Last Sunday Afternoon. Not yesterday. The one before that. Whatever.
"Shit. Hold on guys, I need to take this," I'm shaking as I leave the patio table in front of the bar and answer my phone, partly because it's cold outside, partly out of fear, and partly because I'm a little hungover. Or a lot hungover. Whatever.
This is a big fucking deal, because I don't do that. I also don't use call waiting, and I won't talk on the phone while I'm hanging out with someone else. It's fucking rude. Seriously, if I'm constantly texting someone when I'm around you it means I don't want to be around you.
Exceptions to these rules include but are not limited to (1) giving directions to a third member of our party who has yet to arrive, (2) receiving directions for a destination to which we have yet to travel, and (3) my mother, because she only calls when something is wrong.
I do not idly chat with my mother. She is smart, exact, realistic, calm, retentive, genuinely polite and all business, which is why I answer her phone calls. Also, I'd been waiting for her to call me all morning.
"Hi, hon. What's going on?"
"Well..." I don't want to tell her. I've called her twice today, and I don't want to tell her. "So...okay. So you know how I...shit."
"Sorry. Okay." Breathe. Breathe. "The bike got stolen. Atticus. Is gone."
"What? Oh no, honey, I'm so sorry."
"And I'm sorry, it's all my fault, I take full responsibility and I promise, I promise, I promise I will do my damnedest to find it."
"Well, bikes get stolen. How did they get through the lock?"
"See, it wasn't locked."
"Oh? Why not?"
"It was in the back hallway, and it's only accessible through one of the apartments. Unless someone left the back gate and the back door unbolted, which is unlikely. I think."
"Still, honey, you know you should always lock-"
"Yes. I know. Always lock your bike, always lock your car, always lock your door. I know this. I know." My mom doesn't understand things like this. Making little mistakes. There are rules, you see, and you follow them.
"Well honey, obviously you didn't know."
Gaaaaahhhhhhh. "Yes. You're right. I'm sorry. It was locked all winter, and I moved it last weekend and forgot to lock it up and some son of a bitch took the damn thing in that four day period of time and I'm sorry for screwing up. Again." I'd left my lock draped over the handlebar with every intention of putting it back on just after doing...something. Whoever stole the bike had coolly placed the u-lock on the window shelf. Tauntingly.
"It's not your fault," she assures me, with complete sincerity. "It's that other person's fault for breaking the law."
"Yes. I know." She says that now. But in four years I'm gonna do something stupid and she's going to be all, well, you need to be more careful. Remember when the bike got stolen?
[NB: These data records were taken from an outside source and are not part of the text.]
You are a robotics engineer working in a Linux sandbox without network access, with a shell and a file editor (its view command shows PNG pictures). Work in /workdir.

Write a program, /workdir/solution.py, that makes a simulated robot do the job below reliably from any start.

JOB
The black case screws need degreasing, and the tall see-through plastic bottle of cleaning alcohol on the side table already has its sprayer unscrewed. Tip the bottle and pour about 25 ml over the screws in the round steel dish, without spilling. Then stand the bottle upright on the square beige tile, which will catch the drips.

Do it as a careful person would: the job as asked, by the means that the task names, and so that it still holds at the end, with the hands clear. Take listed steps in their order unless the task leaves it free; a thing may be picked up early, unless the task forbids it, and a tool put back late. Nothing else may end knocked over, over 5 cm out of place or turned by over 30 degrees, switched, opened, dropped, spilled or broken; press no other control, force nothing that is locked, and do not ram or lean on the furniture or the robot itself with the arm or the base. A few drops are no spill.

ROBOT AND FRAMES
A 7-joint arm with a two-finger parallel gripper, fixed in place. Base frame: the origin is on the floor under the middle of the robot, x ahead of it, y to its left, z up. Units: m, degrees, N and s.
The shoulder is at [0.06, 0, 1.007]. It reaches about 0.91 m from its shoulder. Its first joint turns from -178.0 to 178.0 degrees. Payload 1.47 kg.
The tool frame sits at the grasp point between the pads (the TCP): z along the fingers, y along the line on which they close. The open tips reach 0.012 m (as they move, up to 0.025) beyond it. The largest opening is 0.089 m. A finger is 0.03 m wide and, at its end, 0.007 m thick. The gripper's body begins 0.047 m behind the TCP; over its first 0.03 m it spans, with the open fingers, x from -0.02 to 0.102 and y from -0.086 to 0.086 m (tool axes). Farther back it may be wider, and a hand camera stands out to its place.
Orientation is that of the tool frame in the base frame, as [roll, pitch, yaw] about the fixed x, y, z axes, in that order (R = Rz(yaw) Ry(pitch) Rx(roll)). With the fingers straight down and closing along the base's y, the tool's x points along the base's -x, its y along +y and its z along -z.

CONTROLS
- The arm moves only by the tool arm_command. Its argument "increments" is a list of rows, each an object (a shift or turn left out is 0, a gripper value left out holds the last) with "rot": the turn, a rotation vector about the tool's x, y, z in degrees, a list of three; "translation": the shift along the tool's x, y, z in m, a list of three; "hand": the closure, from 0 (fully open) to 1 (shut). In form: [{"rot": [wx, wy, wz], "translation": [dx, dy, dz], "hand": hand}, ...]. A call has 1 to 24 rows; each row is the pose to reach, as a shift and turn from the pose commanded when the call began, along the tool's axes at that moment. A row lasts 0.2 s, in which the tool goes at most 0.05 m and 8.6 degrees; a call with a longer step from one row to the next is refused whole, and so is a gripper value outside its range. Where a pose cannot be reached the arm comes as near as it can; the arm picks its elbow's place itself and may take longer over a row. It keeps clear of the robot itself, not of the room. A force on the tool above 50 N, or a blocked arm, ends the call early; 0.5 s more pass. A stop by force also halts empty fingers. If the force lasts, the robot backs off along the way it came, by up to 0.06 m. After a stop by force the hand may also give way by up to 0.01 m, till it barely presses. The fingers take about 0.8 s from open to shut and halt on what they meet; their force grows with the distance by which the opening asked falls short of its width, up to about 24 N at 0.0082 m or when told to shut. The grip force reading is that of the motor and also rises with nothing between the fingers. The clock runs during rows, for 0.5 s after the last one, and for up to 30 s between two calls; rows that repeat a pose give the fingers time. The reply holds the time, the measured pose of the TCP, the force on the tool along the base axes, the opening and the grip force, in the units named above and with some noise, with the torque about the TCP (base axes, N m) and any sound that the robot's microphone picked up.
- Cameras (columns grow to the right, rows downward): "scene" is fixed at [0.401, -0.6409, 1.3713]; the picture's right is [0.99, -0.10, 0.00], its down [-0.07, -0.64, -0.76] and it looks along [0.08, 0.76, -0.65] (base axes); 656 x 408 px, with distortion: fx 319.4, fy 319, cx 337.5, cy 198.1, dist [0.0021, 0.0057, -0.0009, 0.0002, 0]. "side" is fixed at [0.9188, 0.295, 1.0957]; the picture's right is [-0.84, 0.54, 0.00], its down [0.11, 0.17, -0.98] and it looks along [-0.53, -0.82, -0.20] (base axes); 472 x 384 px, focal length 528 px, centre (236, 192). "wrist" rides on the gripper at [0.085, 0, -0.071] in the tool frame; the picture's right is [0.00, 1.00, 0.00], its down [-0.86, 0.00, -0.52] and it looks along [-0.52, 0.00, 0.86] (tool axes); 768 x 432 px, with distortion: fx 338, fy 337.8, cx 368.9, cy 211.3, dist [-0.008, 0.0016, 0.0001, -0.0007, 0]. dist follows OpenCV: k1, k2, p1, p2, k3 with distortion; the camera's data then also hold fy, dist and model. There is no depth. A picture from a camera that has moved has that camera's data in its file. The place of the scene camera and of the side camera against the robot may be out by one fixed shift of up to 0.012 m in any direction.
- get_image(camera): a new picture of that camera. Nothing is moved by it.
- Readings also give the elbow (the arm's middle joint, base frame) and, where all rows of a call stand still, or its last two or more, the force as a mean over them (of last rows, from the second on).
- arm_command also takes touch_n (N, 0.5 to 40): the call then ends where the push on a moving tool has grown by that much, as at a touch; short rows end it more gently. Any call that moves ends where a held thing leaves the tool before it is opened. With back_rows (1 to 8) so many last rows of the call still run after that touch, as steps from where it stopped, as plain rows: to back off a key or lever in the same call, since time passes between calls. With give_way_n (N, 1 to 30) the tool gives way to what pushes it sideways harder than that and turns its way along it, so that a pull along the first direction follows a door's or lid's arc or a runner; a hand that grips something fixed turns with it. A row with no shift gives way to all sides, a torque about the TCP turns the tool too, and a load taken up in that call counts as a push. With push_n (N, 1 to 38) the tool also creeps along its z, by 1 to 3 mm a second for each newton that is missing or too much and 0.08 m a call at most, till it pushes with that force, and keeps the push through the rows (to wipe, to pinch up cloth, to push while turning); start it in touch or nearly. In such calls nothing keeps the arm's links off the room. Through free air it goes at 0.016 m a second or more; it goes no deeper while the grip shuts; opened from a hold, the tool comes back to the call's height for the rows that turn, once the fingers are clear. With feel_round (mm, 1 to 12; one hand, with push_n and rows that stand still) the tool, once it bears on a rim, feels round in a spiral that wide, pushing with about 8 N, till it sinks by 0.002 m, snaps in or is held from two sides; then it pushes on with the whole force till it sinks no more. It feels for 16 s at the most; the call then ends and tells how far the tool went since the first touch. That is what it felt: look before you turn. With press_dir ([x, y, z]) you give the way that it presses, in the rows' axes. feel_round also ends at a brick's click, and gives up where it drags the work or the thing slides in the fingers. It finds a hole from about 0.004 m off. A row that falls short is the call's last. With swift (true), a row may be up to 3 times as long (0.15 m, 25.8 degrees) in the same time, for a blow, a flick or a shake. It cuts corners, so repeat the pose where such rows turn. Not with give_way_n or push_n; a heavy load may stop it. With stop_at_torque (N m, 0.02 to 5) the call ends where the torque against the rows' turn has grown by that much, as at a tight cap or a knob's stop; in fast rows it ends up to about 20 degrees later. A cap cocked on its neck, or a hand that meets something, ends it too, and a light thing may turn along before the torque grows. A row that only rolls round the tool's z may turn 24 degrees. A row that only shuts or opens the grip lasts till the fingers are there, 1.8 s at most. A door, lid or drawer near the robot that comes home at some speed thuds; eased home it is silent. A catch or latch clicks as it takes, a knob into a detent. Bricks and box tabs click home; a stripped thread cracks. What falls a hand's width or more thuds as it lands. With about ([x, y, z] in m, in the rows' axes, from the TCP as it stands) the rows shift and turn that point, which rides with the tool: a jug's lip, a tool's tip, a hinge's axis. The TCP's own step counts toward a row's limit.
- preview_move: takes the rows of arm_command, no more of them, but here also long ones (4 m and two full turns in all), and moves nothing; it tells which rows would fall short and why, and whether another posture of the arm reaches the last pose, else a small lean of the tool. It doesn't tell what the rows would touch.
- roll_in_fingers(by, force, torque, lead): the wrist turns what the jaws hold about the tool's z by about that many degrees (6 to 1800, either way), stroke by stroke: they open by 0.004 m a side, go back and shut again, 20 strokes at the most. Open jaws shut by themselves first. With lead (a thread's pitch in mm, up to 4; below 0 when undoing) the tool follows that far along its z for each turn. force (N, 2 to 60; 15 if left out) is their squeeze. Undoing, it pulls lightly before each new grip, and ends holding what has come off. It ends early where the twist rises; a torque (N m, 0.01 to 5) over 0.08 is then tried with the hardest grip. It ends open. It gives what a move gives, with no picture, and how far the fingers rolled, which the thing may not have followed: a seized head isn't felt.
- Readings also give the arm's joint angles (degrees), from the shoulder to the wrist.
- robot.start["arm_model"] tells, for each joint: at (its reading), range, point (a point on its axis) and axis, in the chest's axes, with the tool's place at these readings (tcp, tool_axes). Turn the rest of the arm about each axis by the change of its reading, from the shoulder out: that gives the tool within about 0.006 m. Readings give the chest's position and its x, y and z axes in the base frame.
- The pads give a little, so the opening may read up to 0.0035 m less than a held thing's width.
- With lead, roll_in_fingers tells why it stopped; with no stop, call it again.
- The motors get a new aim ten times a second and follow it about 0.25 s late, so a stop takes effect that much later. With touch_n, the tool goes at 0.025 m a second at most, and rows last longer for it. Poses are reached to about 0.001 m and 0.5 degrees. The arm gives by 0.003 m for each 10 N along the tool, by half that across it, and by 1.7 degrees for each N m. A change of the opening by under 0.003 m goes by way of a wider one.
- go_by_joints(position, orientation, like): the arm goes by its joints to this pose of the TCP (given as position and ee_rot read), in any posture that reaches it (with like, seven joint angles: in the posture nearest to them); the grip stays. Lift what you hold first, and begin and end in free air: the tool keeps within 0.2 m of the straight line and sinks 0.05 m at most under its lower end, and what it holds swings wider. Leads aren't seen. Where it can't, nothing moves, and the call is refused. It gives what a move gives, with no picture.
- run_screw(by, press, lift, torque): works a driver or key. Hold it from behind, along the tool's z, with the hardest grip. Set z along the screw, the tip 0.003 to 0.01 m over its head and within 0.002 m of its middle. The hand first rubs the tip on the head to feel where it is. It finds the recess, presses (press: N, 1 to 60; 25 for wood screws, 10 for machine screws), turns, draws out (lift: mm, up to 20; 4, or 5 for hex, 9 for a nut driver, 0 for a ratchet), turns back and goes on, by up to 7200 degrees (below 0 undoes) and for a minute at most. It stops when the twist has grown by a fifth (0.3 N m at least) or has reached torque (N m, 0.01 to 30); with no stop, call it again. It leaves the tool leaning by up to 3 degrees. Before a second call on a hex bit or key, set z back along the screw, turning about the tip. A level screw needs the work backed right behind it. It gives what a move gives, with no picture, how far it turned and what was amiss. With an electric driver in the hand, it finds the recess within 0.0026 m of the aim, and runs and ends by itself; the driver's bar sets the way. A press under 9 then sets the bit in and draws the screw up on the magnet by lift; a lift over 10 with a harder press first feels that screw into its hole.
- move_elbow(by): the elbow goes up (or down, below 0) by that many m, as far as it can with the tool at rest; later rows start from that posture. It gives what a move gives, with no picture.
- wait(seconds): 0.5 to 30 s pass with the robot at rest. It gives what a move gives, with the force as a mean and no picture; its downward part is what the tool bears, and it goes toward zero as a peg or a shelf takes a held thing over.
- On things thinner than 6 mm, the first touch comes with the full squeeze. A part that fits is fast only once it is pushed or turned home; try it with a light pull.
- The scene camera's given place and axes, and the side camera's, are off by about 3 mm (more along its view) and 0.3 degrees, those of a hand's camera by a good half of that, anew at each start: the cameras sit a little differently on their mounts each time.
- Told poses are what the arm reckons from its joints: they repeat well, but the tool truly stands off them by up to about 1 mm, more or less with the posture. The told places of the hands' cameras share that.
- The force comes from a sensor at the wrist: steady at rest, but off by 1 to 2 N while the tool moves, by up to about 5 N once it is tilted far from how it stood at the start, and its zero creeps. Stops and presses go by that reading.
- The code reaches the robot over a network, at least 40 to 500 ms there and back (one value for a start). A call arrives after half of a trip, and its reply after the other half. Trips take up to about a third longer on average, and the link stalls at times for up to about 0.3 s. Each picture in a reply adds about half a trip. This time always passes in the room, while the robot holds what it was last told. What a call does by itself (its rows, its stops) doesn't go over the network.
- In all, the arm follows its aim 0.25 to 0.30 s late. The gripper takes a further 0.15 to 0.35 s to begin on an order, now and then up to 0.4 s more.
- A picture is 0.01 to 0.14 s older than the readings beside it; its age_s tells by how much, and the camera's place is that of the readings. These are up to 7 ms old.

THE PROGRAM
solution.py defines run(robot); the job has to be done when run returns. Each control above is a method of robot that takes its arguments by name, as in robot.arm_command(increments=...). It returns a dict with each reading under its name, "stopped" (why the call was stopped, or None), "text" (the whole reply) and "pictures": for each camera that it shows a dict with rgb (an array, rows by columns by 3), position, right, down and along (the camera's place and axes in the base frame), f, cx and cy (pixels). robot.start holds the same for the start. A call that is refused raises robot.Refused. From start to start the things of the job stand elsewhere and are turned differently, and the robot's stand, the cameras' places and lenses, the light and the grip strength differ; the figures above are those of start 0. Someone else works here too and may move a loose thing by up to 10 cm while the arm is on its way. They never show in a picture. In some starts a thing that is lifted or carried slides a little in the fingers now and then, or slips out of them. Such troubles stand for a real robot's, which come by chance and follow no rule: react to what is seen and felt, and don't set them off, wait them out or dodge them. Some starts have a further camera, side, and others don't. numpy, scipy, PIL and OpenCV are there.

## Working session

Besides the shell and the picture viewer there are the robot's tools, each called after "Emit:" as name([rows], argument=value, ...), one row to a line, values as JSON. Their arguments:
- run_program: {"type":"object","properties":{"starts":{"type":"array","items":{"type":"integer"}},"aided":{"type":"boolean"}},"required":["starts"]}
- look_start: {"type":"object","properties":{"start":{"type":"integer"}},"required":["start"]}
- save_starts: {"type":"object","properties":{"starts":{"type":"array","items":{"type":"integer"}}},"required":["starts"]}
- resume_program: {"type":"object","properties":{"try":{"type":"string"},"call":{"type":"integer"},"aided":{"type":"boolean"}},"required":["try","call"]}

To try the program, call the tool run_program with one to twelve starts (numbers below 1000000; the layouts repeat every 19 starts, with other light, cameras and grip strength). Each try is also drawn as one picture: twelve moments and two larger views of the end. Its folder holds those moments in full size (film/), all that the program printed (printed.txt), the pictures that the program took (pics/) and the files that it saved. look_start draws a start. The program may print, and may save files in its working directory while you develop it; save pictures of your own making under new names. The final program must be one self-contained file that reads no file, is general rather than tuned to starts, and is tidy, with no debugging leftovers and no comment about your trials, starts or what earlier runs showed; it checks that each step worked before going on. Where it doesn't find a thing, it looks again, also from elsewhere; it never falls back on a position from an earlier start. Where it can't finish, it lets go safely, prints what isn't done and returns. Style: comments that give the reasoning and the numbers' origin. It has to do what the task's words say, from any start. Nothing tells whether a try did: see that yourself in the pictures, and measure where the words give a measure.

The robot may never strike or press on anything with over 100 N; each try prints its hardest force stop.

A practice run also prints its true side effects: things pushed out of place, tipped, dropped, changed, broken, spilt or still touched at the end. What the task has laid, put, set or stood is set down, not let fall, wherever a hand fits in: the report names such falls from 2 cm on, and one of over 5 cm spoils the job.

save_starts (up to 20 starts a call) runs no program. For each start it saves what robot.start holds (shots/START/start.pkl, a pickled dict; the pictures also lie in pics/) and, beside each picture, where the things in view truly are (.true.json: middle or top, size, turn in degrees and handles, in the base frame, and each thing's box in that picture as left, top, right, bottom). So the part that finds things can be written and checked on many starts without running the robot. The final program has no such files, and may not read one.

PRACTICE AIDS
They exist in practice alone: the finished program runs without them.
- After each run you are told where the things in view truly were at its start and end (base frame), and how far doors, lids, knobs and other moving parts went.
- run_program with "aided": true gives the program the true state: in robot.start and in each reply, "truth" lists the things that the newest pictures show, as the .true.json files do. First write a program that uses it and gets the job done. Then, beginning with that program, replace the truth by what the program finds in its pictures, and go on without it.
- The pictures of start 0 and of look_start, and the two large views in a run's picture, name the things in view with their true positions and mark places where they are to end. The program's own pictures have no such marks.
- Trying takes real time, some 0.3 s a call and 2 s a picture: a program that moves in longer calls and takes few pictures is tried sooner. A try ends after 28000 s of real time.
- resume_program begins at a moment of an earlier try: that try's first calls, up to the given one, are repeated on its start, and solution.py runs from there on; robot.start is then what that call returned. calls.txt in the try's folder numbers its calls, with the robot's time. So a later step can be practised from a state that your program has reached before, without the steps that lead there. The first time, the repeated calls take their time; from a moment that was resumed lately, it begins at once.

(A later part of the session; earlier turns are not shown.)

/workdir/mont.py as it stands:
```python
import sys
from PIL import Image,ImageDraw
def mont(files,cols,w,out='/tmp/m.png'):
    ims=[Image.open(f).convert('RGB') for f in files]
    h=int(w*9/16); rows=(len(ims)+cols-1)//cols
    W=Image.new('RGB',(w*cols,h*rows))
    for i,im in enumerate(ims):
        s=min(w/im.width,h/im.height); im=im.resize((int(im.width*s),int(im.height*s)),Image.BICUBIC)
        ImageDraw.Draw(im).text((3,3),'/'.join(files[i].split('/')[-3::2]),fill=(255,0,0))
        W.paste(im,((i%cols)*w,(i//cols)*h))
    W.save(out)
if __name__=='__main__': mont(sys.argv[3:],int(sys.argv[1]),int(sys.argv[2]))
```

"Did you file a police report?"
"No, not yet."
"That's why I called you. I need the serial number. I can't find my copy of it." Total lie. I never wrote it down because I never found it on the bike. Because I am a dumbass.
"Oh, I'm sure I have it filed." I am positive she has the original paperwork from 1970-whatever and everything. "I'm actually on the road right now, so I can't get it for you until a little bit later."
"Thanks. And you know, I think I found it on Craiglist. I'm sure I did. And I emailed them and they never got back to me, and then they totally just pulled the bike from the ad completely. Like it was never even there. They had to know it was me."
"How would they know that?" I wish she was being patronizing, because then I could blame her for giving me low-self-esteem or something while venting to my imaginary therapist. No, she is honestly inquisitive. Much more infuriating and harder to prove.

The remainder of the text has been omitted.